寮へ持ち込む飲料や調理家電を試し、バッグを飾る。夜は学内ライブを見る。2026年9月5日、米ウィスコンシン大学で催しが開かれる予定だ。

Amazon Adsは8月31日、「First Day Ready」を発表した。参加するのはGatorade、Michael Kors、SharkNinjaの3ブランドである。

これは広告を多くの場所に出しただけではない。大学入学という生活の節目を先に決め、買い物、動画、クリエイター、現地体験を一つの順路にした。本稿では、広告の売り方が媒体枠から生活場面へ移る変化を読む。

用語メモ

  • First Day Ready:米国の大学入学をテーマに、3ブランドを束ねたAmazon Adsの広告企画。
  • Brand Innovation Lab:Amazon内の画面やサービスをまたぐ広告を個別に設計する社内チーム。
  • Brand Store:Amazon上で、企業が商品と物語をまとめて見せる専用ページ。
  • Amazon Marketing Cloud:広告への反応や購入などを、個人が直接わからない形で分析する環境。

First Day Readyは買い物、動画、学内イベントを一つの順路にした

First Day Readyは、8月31日に突然始まった企画ではない。Amazonの公式発表によると、7月1日から各ブランドの動画とBrand Storeを公開した。Prime Videoへの広告、Fire TVの画面、クリエイター動画も組み合わせている。

9月5日には、企画を大学構内へ移す。Wisconsin Unionの公式案内では、3ブランドが試食やゲーム、商品体験を用意する。入場できるライブは同大学の学生向けである。Kane Brownの公演はPrime VideoとAmazon Musicで配信する。Twitch、Fire TV、Samsung TVからも見られる予定だ。

さらに、18〜24歳と大学生向けのPrime会員制度も企画へつないだ。広告を見る、商品を試す、動画を見る、会員になる、商品を買う。Amazonは別々だった行動を「大学生活を始める」という時間順に並べた。

ただし、現地イベントは記事公開時点で開催前である。参加者数、購入、ブランドへの効果はまだ確認できない。Amazonが掲げる「一つの場所で測る」という狙いと、実際の成果は分けて見る必要がある。

広告枠ではなく、生活の節目が販売単位になった

従来の計画では、動画、SNS、店頭、イベントを媒体ごとに買い、後から同じ企画に見えるよう整えることが多い。First Day Readyは順序が逆だ。先に大学入学を置き、その前後に必要な商品、娯楽、買い物をAmazon側が束ねた。

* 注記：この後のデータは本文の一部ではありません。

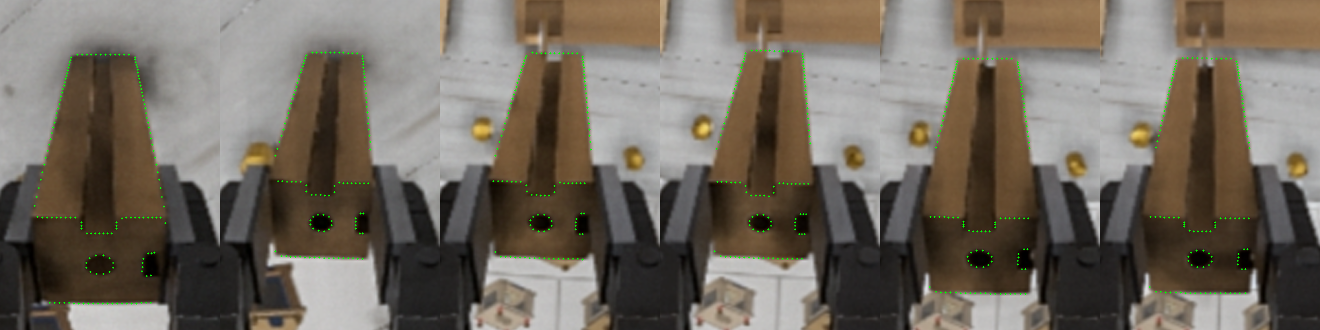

この考えは一度きりではない。Amazon Adsは4月30日、スポーツや番組公開など、関心が集まる時期を起点に広告を組む方針を示した。First Day Readyは、その対象を大学入学という生活の節目へ広げた実装である。

この設計が可能なのは、Amazonが店以外の場所も持つからだ。Prime Video、Amazon Music、Twitch、Fire TVなどである。Brand Innovation Labは、Amazonで商品を売らない企業にも同じ仕組みを提供する。ただし個別設計であり、最低出稿額が必要だ。制作にも数週間から数カ月かかるとAmazonは説明している。

背景には広告事業の成長がある。Amazonによると、2026年4〜6月の広告売上高は198億ドルで、前年同期より26%増えた。この数字はFirst Day Readyの成果ではない。買い物以外の動画やスポーツまで、広告を広げる投資余地を示す全社数字である。

計測にも限界がある。Amazon Marketing Cloudは、Amazon内外の広告反応や購入記録をまとめて分析できる。個人を直接特定しない形にする。一方、First Day Readyで現地体験と購入をどう結びつけるか、比較対象や期間は公表されていない。

ブランド・マーケティング視点を育む3つの学び

1. 媒体より先に、生活の節目を一つ決める

Amazonは動画、店、大学を先に並べなかった。「大学生活を始める」を軸に、飲む、着飾る、料理する、楽しむという行動を置いた。自社でも、卒業、引っ越し、就職など、商品が必要になる節目から企画を組み直せる。

2. 接点を増やすなら、読者が進む順番を設計する

画面を増やすだけでは体験はつながらない。First Day Readyには、動画で知り、現地で試し、Brand Storeで買う順路がある。TikTok動画が街へ出たときの責任設計と同じく、場所が変わるたびに誰が案内し、次の行動を受け持つかを決めたい。

3. 一つに束ねても、評価指標は分ける

入場者、動画視聴、会員登録、購入は同じ成果ではない。Amazonの仕組みでも、現地イベントの効果条件は未開示だ。ブランディングとマーケティングの違いを踏まえ、記憶を残す接点と、すぐ購入を生む接点を分けて評価する必要がある。